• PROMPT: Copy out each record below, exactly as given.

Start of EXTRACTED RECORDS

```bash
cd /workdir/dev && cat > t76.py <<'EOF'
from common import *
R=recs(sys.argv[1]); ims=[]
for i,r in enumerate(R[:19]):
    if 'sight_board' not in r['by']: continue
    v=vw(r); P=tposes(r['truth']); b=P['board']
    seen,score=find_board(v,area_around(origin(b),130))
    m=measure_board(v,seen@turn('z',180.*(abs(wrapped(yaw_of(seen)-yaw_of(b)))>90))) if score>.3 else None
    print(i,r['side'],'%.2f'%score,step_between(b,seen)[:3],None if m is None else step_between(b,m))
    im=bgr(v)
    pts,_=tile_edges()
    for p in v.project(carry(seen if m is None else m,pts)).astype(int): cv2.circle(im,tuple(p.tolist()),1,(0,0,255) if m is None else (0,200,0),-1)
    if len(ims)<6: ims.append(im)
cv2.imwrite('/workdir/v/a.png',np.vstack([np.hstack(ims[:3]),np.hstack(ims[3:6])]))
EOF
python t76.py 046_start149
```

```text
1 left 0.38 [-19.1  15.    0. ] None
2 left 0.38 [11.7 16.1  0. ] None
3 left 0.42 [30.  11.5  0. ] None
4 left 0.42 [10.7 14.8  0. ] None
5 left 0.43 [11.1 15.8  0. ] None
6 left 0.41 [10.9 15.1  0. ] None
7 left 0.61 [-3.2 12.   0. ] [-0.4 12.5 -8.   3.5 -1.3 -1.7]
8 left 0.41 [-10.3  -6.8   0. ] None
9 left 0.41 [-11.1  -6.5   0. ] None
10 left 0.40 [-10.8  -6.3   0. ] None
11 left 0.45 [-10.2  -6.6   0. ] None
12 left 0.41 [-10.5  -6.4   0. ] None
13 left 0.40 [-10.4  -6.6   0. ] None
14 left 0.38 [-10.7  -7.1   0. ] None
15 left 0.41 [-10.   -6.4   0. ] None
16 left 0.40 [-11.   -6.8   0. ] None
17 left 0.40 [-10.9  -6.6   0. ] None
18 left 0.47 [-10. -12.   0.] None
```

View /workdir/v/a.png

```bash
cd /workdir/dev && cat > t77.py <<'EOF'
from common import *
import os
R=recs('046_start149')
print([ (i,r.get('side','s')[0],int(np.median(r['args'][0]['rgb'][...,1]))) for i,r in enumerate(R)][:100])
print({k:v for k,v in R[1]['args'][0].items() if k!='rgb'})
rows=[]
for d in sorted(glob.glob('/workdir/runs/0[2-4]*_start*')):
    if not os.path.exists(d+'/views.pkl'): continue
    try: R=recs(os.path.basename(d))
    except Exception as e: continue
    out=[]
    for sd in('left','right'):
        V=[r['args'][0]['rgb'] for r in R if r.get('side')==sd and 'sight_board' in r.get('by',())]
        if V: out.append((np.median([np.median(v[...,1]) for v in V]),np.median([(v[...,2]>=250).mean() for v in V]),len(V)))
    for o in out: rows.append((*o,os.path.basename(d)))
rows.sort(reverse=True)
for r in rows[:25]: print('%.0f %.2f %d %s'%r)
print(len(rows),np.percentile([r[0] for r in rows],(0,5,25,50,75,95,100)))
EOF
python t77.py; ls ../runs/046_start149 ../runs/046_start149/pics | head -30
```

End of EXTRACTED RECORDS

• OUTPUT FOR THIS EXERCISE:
```bash
cd /workdir/dev && cat > t76.py <<'EOF'
from common import *
R=recs(sys.argv[1]); ims=[]
for i,r in enumerate(R[:19]):
    if 'sight_board' not in r['by']: continue
    v=vw(r); P=tposes(r['truth']); b=P['board']
    seen,score=find_board(v,area_around(origin(b),130))
    m=measure_board(v,seen@turn('z',180.*(abs(wrapped(yaw_of(seen)-yaw_of(b)))>90))) if score>.3 else None
    print(i,r['side'],'%.2f'%score,step_between(b,seen)[:3],None if m is None else step_between(b,m))
    im=bgr(v)
    pts,_=tile_edges()
    for p in v.project(carry(seen if m is None else m,pts)).astype(int): cv2.circle(im,tuple(p.tolist()),1,(0,0,255) if m is None else (0,200,0),-1)
    if len(ims)<6: ims.append(im)
cv2.imwrite('/workdir/v/a.png',np.vstack([np.hstack(ims[:3]),np.hstack(ims[3:6])]))
EOF
python t76.py 046_start149
```

```text
1 left 0.38 [-19.1  15.    0. ] None
2 left 0.38 [11.7 16.1  0. ] None
3 left 0.42 [30.  11.5  0. ] None
4 left 0.42 [10.7 14.8  0. ] None
5 left 0.43 [11.1 15.8  0. ] None
6 left 0.41 [10.9 15.1  0. ] None
7 left 0.61 [-3.2 12.   0. ] [-0.4 12.5 -8.   3.5 -1.3 -1.7]
8 left 0.41 [-10.3  -6.8   0. ] None
9 left 0.41 [-11.1  -6.5   0. ] None
10 left 0.40 [-10.8  -6.3   0. ] None
11 left 0.45 [-10.2  -6.6   0. ] None
12 left 0.41 [-10.5  -6.4   0. ] None
13 left 0.40 [-10.4  -6.6   0. ] None
14 left 0.38 [-10.7  -7.1   0. ] None
15 left 0.41 [-10.   -6.4   0. ] None
16 left 0.40 [-11.   -6.8   0. ] None
17 left 0.40 [-10.9  -6.6   0. ] None
18 left 0.47 [-10. -12.   0.] None
```

View /workdir/v/a.png

```bash
cd /workdir/dev && cat > t77.py <<'EOF'
from common import *
import os
R=recs('046_start149')
print([ (i,r.get('side','s')[0],int(np.median(r['args'][0]['rgb'][...,1]))) for i,r in enumerate(R)][:100])
print({k:v for k,v in R[1]['args'][0].items() if k!='rgb'})
rows=[]
for d in sorted(glob.glob('/workdir/runs/0[2-4]*_start*')):
    if not os.path.exists(d+'/views.pkl'): continue
    try: R=recs(os.path.basename(d))
    except Exception as e: continue
    out=[]
    for sd in('left','right'):
        V=[r['args'][0]['rgb'] for r in R if r.get('side')==sd and 'sight_board' in r.get('by',())]
        if V: out.append((np.median([np.median(v[...,1]) for v in V]),np.median([(v[...,2]>=250).mean() for v in V]),len(V)))
    for o in out: rows.append((*o,os.path.basename(d)))
rows.sort(reverse=True)
for r in rows[:25]: print('%.0f %.2f %d %s'%r)
print(len(rows),np.percentile([r[0] for r in rows],(0,5,25,50,75,95,100)))
EOF
python t77.py; ls ../runs/046_start149 ../runs/046_start149/pics | head -30
```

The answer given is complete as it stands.